Suppose you are helping out a university to design their exam correction schedule. The exam
has two parts: objective type questions, to be corrected by a computer and subjective type
questions to be corrected by the teachers. The university has as many teachers as the number
of answer sheets (say n), but only one computer. It has been decided that each teacher i will
correct the second part of the ith answer sheet. The second part is to be corrected only after
the first part has been corrected.
For each answer sheet i ∈ [n], you are given two durations ti,1 and ti,2, where
• ti,1 indicates the time taken by the computer to correct the first part of the ith answer
sheet and
• ti,2 indicates the time taken by the ith teacher to correct the second part of the ith answer
sheet.
The computer can correct only one answer sheet at a time. The teacher i (for any i ∈ [n])

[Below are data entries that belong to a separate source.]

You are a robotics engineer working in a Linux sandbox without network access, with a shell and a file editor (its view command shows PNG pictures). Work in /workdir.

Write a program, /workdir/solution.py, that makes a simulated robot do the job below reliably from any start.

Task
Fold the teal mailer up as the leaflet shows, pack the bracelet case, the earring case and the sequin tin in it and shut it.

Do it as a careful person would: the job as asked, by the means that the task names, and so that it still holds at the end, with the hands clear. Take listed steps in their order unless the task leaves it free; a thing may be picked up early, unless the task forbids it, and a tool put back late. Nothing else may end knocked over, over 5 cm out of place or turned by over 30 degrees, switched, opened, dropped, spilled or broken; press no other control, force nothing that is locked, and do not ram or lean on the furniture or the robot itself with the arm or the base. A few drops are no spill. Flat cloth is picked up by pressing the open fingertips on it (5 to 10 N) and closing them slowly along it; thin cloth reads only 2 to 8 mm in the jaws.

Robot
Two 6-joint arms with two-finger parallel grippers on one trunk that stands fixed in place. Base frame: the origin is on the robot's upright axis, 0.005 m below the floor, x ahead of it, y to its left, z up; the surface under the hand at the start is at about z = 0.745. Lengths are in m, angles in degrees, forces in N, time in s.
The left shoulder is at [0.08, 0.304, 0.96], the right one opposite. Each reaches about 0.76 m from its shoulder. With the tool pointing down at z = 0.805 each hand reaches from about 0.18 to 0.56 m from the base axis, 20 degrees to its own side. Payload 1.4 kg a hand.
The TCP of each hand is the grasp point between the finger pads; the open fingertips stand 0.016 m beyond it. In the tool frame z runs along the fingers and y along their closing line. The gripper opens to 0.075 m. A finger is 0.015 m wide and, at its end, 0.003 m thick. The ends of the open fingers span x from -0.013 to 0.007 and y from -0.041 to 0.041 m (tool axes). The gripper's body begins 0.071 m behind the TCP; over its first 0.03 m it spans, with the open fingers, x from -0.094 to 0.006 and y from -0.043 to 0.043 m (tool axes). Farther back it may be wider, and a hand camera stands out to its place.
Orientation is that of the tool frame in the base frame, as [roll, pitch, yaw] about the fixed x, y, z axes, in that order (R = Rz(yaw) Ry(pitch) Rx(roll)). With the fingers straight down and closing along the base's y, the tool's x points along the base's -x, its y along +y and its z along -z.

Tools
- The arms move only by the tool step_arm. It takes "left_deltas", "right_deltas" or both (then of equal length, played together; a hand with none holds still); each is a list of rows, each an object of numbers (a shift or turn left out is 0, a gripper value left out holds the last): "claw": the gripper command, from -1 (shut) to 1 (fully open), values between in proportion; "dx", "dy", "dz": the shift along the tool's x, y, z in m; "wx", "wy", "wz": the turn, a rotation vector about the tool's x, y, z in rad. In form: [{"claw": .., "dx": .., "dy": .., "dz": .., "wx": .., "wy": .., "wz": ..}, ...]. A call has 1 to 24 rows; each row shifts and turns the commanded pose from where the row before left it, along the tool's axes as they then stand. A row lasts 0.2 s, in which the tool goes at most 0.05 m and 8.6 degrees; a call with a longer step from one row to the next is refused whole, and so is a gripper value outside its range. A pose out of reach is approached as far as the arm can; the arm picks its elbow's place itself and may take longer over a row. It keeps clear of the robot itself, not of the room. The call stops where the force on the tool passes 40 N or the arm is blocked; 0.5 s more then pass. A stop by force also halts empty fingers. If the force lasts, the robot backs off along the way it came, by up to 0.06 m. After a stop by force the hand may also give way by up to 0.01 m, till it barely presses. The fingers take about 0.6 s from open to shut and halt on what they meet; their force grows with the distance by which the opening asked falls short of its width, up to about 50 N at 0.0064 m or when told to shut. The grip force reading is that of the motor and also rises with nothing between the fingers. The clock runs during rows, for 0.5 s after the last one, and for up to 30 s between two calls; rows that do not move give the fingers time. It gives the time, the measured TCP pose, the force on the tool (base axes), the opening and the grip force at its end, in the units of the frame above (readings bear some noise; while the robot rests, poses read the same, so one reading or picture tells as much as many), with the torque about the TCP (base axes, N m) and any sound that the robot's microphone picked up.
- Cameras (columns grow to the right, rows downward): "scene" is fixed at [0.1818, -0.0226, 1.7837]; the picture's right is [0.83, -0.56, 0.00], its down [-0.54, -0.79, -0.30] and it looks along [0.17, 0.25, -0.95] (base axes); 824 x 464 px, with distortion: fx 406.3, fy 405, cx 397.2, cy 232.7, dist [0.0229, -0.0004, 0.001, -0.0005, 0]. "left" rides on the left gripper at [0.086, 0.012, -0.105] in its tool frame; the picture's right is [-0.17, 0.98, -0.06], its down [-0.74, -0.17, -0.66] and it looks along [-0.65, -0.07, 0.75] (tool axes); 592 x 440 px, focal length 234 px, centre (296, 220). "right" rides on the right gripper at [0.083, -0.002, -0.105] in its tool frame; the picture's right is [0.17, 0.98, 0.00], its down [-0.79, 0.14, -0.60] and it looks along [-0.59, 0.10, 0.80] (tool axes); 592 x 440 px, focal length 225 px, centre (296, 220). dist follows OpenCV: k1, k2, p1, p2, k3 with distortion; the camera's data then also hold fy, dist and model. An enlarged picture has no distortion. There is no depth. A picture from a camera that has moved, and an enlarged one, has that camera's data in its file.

can correct the second part of the ith answer sheets immediately after the computer finishes the
first part and she can do so independently of any other teacher.
Consider the following greedy strategies for handling the above problem.
(a) Sort the jobs in non-increasing order of the duration required to correct the first part (i.e.
ti,1) and schedule as per this ordering.
(b) Sort the jobs in non-increasing order of the duration required to correct the second part
(i.e. ti,2) and schedule as per this ordering.
(c) Sort the jobs in non-increasing order of the total time taken to finish correcting both the
parts (i.e. ti,1 + ti,2) and schedule as per this ordering.
(d) Sort the jobs in non-decreasing order of the duration required to correct the first part
(i.e. ti,1) and schedule as per this ordering.
(e) Sort the jobs in non-decreasing order of the duration required to correct the second part
(i.e. ti,2) and schedule as per this ordering.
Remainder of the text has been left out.